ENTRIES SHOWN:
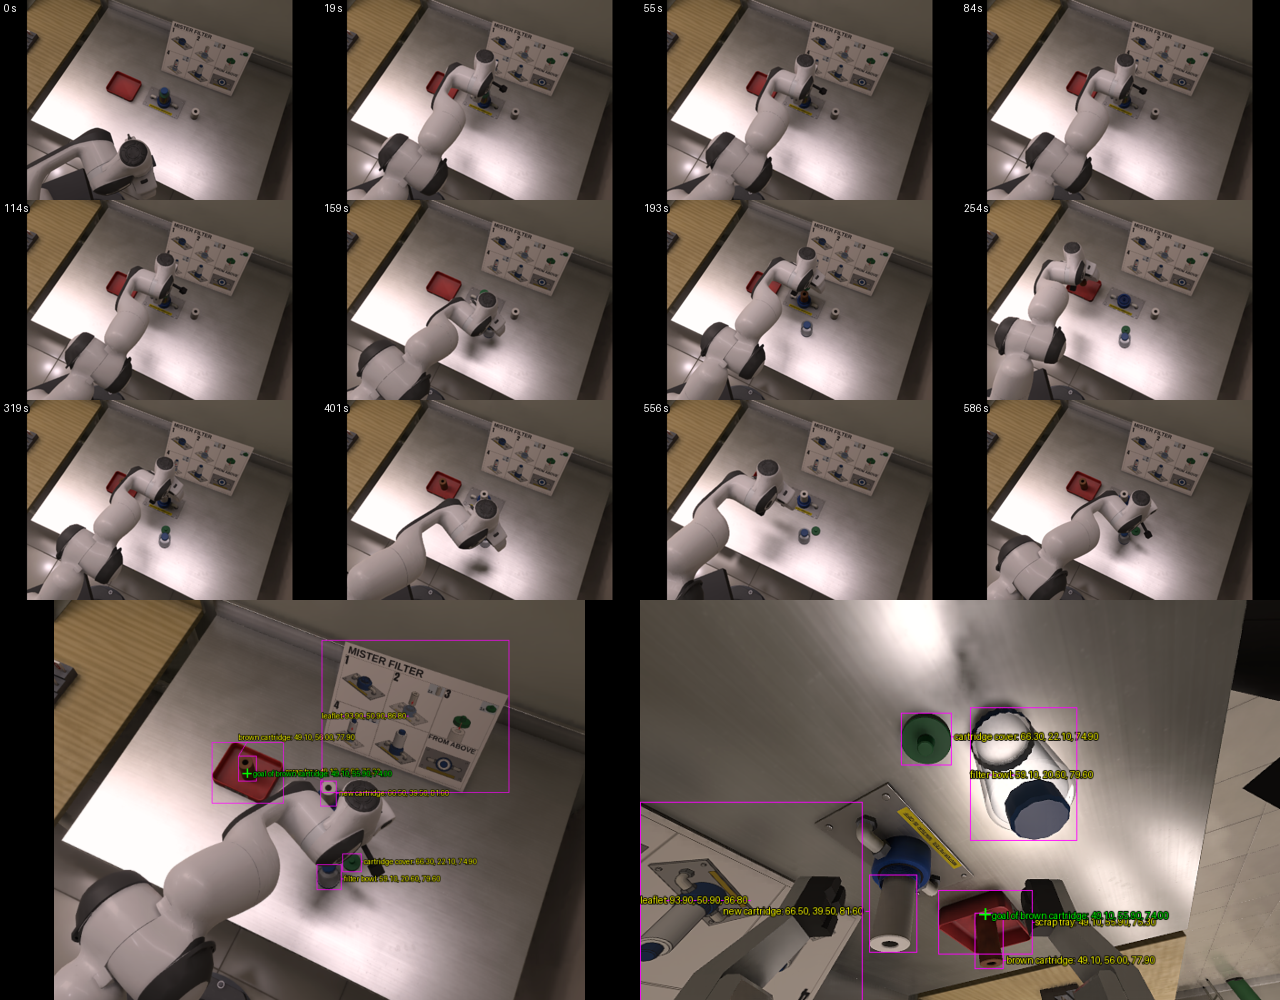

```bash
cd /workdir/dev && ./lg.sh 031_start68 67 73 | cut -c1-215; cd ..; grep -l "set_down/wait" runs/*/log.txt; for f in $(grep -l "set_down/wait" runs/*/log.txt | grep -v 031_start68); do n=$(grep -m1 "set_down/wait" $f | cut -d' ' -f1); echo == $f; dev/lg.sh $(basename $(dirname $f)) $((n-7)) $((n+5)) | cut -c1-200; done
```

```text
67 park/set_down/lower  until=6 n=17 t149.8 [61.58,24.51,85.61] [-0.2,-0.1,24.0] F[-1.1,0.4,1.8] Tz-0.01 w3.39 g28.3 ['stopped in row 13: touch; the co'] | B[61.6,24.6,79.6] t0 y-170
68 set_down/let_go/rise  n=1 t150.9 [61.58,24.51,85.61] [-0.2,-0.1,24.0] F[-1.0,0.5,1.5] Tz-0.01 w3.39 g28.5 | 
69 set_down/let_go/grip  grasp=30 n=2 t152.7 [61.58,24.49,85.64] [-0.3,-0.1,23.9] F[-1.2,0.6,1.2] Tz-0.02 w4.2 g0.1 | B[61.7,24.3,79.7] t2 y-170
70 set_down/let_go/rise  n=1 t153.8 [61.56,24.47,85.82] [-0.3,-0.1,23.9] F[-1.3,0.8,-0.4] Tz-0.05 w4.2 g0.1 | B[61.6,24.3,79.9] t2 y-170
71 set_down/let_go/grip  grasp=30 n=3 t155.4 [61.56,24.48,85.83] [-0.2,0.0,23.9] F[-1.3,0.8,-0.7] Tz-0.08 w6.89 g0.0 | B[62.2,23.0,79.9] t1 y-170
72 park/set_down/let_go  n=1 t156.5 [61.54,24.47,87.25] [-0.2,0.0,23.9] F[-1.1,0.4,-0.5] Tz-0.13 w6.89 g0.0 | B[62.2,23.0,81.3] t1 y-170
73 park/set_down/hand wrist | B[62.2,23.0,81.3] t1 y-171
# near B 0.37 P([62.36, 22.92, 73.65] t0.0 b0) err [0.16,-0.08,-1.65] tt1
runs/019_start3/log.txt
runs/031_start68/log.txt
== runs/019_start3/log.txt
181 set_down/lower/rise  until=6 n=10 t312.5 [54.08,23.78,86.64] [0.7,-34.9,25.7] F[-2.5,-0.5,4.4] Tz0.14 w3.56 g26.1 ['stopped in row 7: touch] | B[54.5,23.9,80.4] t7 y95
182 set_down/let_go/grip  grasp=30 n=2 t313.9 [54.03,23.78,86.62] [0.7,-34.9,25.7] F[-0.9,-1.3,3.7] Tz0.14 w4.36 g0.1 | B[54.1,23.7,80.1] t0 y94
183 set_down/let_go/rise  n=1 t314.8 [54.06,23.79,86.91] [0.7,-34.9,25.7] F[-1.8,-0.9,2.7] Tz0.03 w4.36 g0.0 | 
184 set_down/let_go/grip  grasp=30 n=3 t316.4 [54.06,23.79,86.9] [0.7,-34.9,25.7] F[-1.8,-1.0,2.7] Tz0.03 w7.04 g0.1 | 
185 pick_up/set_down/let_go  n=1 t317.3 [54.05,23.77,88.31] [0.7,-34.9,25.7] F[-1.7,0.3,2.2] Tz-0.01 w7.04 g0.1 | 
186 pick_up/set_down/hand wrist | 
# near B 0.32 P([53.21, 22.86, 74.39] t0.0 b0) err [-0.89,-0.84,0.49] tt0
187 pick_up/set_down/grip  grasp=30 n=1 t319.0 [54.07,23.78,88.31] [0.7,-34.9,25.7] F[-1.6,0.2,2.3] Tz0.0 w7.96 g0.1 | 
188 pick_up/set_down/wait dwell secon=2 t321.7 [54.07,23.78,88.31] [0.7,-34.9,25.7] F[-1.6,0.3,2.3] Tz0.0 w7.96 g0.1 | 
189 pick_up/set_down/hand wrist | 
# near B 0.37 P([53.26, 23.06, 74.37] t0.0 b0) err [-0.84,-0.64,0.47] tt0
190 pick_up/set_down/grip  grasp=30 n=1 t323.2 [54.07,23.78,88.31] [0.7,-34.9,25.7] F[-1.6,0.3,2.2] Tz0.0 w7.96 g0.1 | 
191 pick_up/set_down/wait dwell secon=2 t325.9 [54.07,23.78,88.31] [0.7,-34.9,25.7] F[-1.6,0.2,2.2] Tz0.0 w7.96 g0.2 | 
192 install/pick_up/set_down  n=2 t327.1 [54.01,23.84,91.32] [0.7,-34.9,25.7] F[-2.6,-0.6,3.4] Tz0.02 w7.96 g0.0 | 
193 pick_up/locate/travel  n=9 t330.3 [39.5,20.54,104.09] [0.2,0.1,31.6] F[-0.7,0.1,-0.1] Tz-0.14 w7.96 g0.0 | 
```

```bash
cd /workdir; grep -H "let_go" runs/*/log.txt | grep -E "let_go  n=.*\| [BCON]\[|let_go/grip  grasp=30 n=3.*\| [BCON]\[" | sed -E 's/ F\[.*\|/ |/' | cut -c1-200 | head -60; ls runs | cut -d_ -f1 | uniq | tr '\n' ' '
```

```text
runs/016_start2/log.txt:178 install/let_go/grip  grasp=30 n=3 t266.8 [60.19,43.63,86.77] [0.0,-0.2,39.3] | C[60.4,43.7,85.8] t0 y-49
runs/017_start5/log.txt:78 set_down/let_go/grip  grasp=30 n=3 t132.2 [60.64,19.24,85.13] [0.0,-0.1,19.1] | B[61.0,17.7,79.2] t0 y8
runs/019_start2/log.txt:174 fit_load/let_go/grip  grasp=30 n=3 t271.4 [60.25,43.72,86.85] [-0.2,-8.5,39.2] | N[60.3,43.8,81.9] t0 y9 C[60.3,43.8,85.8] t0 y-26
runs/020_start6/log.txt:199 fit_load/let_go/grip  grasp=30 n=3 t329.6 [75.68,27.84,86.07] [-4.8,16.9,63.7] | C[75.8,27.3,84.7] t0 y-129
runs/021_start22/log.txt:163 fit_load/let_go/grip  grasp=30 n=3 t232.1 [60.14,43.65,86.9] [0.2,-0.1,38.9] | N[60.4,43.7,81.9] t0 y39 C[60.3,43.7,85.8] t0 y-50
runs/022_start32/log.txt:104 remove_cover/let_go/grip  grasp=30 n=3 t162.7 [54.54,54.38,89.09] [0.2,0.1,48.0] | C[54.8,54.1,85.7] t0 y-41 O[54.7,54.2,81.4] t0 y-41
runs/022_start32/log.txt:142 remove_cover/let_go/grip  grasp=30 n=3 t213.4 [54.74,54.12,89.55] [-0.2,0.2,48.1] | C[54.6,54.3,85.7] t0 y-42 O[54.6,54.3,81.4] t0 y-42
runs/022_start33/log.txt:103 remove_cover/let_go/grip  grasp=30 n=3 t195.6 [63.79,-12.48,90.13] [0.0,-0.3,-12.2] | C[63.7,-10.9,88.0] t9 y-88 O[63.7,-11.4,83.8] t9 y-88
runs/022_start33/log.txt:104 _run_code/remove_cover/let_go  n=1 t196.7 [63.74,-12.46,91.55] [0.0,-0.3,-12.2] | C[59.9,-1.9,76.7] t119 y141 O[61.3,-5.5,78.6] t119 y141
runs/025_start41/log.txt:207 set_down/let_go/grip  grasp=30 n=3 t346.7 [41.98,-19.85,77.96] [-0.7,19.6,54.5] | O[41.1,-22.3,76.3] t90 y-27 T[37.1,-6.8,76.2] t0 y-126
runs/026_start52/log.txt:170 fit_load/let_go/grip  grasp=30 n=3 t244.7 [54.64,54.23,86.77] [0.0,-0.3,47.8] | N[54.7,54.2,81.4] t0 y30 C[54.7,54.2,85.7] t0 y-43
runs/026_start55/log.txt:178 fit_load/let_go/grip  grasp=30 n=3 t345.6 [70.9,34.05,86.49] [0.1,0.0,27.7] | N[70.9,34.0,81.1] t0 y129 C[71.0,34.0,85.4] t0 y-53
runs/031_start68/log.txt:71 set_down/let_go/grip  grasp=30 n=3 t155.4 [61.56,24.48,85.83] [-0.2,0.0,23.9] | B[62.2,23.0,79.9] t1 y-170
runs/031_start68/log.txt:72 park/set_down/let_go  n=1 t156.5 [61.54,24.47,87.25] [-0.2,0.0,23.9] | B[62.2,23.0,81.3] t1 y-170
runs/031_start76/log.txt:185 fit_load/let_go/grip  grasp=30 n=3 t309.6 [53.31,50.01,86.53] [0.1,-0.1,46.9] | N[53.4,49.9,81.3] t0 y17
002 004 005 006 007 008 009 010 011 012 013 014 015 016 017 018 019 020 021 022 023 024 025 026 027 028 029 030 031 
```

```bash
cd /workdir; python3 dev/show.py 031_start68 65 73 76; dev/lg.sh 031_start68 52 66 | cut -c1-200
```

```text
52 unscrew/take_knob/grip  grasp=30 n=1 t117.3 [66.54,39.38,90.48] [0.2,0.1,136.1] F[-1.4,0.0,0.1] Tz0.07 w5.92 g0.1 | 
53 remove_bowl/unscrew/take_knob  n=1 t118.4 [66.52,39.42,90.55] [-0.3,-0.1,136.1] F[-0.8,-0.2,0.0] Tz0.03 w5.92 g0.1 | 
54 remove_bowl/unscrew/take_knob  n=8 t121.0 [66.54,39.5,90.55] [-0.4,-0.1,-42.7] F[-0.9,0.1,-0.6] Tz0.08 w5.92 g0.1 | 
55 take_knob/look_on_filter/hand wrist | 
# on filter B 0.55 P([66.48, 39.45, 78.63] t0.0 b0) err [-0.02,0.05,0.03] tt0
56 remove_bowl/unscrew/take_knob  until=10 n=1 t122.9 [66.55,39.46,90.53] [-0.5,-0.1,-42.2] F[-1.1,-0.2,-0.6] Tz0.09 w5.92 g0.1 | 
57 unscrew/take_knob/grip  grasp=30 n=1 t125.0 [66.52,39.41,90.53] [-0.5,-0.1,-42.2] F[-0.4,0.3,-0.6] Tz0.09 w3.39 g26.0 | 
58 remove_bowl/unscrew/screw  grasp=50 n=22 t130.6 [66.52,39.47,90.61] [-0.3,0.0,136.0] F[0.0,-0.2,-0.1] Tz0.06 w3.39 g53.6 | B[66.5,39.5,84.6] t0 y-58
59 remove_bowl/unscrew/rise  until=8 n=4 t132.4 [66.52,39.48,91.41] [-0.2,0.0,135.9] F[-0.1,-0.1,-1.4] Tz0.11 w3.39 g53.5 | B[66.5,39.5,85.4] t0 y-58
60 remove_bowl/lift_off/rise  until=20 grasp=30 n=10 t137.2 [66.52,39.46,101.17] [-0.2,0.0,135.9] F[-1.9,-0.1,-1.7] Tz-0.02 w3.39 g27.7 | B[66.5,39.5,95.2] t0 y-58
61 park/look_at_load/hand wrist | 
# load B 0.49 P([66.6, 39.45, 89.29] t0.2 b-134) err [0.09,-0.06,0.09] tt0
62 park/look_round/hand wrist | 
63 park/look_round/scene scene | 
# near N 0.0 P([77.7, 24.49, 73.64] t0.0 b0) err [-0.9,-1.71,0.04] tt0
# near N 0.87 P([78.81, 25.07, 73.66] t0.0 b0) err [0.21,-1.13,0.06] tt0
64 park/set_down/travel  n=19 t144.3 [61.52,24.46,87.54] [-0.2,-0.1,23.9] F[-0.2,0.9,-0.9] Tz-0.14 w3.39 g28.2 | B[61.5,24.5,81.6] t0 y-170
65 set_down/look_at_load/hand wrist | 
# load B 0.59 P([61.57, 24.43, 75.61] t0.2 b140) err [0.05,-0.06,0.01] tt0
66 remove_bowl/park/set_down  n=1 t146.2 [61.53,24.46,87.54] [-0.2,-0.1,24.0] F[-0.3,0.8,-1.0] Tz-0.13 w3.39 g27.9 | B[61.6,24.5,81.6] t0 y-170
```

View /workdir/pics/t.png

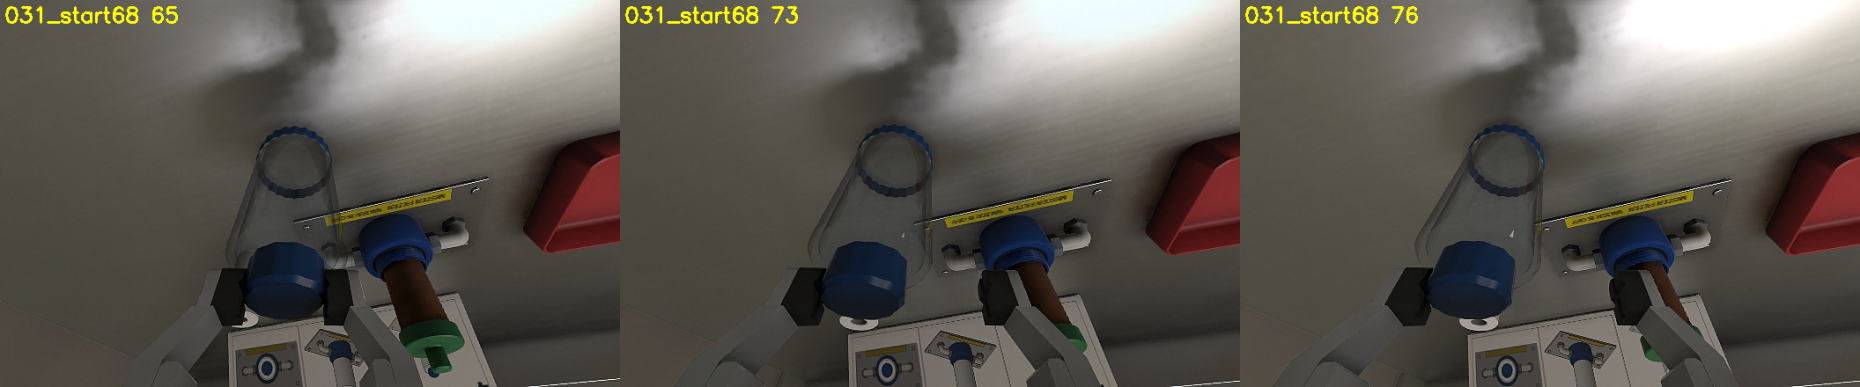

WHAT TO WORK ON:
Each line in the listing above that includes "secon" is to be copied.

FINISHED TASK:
188 pick_up/set_down/wait dwell secon=2 t321.7 [54.07,23.78,88.31] [0.7,-34.9,25.7] F[-1.6,0.3,2.3] Tz0.0 w7.96 g0.1 | 
191 pick_up/set_down/wait dwell secon=2 t325.9 [54.07,23.78,88.31] [0.7,-34.9,25.7] F[-1.6,0.2,2.2] Tz0.0 w7.96 g0.2 | 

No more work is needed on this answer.